In this paper, we show that it is possible to learn representations for graph similarity with neither domain knowledge nor supervision (i.e. feature engineering or labeled graphs).
We propose Deep Divergence Graph Kernels, an unsupervised method for learning representations over graphs that encodes a relaxed notion of graph isomorphism.
Our method consists of three parts.
First, we learn an encoder for each anchor graph to capture its structure.
Second, for each pair of graphs, we train a cross-graph attention network which uses the node representations of an anchor graph to reconstruct another graph.
This approach, which we call isomorphism attention, captures how well the representations of one graph can encode another.
We use the attention-augmented encoder's predictions to define a divergence score for each pair of graphs.
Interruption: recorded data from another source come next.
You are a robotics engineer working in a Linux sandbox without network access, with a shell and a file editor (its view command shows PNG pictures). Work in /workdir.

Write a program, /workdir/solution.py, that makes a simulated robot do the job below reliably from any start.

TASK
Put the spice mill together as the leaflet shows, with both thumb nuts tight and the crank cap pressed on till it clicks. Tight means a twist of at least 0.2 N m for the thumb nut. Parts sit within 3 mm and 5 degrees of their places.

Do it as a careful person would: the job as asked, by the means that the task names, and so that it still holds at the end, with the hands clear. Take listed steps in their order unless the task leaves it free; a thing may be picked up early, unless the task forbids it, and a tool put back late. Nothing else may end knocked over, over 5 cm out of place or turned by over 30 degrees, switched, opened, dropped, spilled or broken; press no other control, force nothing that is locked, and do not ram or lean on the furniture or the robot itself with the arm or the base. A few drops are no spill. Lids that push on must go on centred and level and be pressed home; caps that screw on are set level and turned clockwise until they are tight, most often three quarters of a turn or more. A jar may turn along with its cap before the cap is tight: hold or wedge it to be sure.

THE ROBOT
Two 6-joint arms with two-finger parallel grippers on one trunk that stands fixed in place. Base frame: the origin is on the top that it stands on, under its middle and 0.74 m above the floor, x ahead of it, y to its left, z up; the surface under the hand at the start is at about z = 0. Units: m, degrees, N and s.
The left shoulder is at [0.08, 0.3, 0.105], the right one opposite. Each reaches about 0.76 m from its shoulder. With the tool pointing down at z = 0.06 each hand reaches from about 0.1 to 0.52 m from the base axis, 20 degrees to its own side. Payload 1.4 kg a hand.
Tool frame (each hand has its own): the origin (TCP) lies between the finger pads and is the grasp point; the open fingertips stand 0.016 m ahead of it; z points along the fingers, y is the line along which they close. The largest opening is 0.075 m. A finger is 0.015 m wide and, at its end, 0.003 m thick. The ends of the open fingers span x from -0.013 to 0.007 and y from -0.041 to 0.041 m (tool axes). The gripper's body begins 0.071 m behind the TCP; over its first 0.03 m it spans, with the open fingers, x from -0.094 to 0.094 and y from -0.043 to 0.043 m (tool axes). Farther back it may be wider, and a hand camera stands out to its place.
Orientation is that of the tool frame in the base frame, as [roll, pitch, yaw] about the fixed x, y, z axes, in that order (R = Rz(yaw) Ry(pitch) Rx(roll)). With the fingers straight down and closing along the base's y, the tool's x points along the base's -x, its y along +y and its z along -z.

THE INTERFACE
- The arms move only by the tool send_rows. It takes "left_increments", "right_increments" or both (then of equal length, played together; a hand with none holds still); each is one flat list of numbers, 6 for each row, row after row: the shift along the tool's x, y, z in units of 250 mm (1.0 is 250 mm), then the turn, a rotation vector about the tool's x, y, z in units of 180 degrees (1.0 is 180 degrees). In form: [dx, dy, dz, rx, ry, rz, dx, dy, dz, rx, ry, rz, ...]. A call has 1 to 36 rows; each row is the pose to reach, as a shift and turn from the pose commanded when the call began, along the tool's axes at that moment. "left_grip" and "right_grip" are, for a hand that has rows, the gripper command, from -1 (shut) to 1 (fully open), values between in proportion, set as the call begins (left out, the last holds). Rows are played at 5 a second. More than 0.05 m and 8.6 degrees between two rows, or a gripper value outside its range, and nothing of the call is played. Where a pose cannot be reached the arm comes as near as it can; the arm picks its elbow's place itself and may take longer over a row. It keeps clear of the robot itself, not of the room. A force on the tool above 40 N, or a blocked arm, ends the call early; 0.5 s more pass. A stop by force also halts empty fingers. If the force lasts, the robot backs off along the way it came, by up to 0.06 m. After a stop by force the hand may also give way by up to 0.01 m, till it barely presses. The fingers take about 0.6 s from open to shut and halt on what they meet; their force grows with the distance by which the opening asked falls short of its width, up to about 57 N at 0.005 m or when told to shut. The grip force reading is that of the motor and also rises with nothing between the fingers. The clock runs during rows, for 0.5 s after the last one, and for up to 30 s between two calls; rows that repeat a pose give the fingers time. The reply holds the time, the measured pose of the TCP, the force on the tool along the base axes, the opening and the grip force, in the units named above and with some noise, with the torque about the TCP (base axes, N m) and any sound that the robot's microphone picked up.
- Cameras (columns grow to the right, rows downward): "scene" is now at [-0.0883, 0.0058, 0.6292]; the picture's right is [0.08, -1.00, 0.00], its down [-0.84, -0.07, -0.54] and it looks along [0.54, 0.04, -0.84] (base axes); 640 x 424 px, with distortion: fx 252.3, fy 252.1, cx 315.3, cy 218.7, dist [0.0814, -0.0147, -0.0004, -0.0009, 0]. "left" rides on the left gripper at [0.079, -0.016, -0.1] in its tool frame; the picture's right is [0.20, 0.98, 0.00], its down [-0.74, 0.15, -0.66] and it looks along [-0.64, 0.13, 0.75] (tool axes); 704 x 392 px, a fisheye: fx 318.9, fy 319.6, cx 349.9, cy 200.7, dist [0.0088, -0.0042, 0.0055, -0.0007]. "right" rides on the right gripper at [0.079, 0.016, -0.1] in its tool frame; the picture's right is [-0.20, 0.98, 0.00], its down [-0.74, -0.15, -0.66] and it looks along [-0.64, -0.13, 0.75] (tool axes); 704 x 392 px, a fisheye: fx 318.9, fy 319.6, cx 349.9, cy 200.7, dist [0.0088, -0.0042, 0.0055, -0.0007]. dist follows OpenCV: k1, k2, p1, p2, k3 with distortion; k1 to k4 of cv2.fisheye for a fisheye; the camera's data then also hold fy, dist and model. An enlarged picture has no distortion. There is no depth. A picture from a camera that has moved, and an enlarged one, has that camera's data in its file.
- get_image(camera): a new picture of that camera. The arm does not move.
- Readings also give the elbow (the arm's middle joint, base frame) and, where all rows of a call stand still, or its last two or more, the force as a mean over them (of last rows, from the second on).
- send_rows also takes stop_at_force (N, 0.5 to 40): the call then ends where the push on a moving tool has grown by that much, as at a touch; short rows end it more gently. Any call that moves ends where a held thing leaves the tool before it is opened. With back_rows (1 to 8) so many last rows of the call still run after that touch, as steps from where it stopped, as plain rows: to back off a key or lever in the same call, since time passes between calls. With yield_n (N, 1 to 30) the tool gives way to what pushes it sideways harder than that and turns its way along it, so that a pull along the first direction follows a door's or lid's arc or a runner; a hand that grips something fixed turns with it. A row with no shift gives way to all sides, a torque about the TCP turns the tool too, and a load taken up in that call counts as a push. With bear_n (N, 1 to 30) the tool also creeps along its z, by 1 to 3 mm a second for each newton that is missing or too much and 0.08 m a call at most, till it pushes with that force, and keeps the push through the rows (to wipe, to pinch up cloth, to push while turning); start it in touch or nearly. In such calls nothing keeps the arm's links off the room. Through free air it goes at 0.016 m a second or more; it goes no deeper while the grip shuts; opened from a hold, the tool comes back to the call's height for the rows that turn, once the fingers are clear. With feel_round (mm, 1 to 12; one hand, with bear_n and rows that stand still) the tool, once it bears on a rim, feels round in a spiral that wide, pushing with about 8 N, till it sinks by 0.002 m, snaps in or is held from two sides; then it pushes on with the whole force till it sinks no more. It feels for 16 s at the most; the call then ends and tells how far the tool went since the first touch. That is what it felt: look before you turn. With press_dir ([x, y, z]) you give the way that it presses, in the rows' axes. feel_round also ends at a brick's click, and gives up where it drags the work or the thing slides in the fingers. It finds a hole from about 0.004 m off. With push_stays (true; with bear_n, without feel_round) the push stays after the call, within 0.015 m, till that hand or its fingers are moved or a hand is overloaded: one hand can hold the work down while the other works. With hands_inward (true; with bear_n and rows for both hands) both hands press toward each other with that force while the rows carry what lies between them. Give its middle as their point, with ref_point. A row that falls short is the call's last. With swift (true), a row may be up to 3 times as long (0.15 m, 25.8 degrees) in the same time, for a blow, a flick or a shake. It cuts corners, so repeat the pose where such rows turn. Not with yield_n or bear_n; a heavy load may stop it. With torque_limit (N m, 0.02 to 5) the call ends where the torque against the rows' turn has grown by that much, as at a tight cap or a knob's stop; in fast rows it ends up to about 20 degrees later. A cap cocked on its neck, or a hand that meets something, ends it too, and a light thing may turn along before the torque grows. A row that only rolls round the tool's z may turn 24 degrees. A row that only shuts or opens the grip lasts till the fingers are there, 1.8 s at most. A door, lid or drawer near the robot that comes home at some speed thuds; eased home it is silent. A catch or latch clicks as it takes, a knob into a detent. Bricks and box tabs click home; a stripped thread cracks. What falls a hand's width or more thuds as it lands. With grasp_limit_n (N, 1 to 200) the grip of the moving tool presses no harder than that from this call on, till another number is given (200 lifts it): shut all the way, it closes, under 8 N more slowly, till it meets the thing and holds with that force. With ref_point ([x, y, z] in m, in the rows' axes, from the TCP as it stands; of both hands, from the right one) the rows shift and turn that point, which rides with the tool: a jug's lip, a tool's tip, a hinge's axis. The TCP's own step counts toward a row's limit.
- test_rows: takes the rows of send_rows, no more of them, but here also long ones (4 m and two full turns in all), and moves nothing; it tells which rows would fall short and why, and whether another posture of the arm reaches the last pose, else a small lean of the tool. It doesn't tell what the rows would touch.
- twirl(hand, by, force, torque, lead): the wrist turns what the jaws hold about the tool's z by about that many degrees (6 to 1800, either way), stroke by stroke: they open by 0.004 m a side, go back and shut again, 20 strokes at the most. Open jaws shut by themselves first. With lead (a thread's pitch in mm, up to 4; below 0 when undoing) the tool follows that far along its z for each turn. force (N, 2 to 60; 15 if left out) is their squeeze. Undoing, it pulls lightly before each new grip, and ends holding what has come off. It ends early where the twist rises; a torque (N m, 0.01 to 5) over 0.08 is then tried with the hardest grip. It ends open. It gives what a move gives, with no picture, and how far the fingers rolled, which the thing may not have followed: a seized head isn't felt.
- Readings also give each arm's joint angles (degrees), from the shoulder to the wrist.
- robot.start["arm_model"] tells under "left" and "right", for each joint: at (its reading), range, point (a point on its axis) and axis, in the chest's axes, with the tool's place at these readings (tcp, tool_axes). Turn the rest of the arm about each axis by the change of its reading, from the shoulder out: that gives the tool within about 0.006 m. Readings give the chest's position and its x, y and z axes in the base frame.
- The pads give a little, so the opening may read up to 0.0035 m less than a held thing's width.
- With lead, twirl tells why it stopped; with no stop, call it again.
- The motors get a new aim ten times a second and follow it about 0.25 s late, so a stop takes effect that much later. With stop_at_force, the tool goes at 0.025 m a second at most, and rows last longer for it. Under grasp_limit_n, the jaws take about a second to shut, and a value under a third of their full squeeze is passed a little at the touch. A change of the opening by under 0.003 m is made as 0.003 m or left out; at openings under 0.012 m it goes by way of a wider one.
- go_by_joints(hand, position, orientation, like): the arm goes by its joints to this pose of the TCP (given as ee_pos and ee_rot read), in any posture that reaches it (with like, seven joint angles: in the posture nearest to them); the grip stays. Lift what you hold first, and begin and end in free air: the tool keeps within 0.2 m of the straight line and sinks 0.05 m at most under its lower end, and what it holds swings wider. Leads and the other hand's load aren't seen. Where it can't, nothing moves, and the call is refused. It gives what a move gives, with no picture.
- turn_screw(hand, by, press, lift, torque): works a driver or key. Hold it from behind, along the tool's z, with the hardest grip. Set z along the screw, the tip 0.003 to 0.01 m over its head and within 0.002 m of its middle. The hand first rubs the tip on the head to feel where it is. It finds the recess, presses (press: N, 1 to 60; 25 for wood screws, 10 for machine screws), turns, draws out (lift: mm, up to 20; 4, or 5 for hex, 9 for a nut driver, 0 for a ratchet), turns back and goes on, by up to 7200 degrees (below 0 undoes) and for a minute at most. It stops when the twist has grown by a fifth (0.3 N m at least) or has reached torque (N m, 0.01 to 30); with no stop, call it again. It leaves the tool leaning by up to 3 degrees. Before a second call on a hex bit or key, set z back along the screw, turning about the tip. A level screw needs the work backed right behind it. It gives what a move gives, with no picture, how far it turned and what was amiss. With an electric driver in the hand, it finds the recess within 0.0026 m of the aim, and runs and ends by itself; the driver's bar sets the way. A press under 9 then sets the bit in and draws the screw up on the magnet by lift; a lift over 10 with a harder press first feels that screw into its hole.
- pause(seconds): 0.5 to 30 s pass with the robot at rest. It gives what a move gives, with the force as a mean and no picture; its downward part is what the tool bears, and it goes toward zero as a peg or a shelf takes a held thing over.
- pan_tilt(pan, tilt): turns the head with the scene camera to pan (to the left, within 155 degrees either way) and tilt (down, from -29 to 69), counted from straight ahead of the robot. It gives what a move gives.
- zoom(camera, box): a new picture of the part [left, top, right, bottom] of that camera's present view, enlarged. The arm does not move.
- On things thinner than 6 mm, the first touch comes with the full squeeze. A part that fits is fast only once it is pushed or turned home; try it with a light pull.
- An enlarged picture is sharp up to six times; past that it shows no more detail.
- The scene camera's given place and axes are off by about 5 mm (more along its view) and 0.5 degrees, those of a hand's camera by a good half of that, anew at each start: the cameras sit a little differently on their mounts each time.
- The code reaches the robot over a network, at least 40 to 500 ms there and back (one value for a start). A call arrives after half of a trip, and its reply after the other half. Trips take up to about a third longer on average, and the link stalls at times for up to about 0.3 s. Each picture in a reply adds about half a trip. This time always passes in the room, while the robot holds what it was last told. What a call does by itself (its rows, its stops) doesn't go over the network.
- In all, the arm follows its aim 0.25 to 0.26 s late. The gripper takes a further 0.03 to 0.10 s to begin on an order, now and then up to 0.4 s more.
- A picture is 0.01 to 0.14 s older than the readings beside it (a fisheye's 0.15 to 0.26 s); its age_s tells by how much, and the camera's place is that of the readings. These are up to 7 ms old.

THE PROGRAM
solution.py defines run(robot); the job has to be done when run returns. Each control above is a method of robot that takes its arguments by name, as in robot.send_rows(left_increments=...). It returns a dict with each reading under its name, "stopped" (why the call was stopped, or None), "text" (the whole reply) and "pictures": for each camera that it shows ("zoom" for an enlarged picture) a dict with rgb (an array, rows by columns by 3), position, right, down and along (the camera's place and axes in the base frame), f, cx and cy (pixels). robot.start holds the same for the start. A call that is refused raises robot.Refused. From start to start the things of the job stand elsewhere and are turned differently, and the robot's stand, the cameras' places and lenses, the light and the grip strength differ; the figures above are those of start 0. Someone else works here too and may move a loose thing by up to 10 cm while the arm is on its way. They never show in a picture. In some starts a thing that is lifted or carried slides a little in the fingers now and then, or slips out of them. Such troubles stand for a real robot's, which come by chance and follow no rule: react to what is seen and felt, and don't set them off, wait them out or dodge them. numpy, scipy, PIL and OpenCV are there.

Finally, we construct an embedding space for all graphs using these pair-wise divergence scores.
Unlike previous work, much of which relies on 1) supervision, 2) domain specific knowledge (e.g. a reliance on Weisfeiler-Lehman kernels), and 3) known node alignment, our unsupervised method jointly learns node representations, graph representations, and an attention-based alignment between graphs.
Our experimental results show that Deep Divergence Graph Kernels can learn an unsupervised alignment between graphs, and that the learned representations achieve competitive results when used as features on a number of challenging graph classification tasks.
Furthermore, we illustrate how the learned attention allows insight into the the alignment of sub-structures across graphs.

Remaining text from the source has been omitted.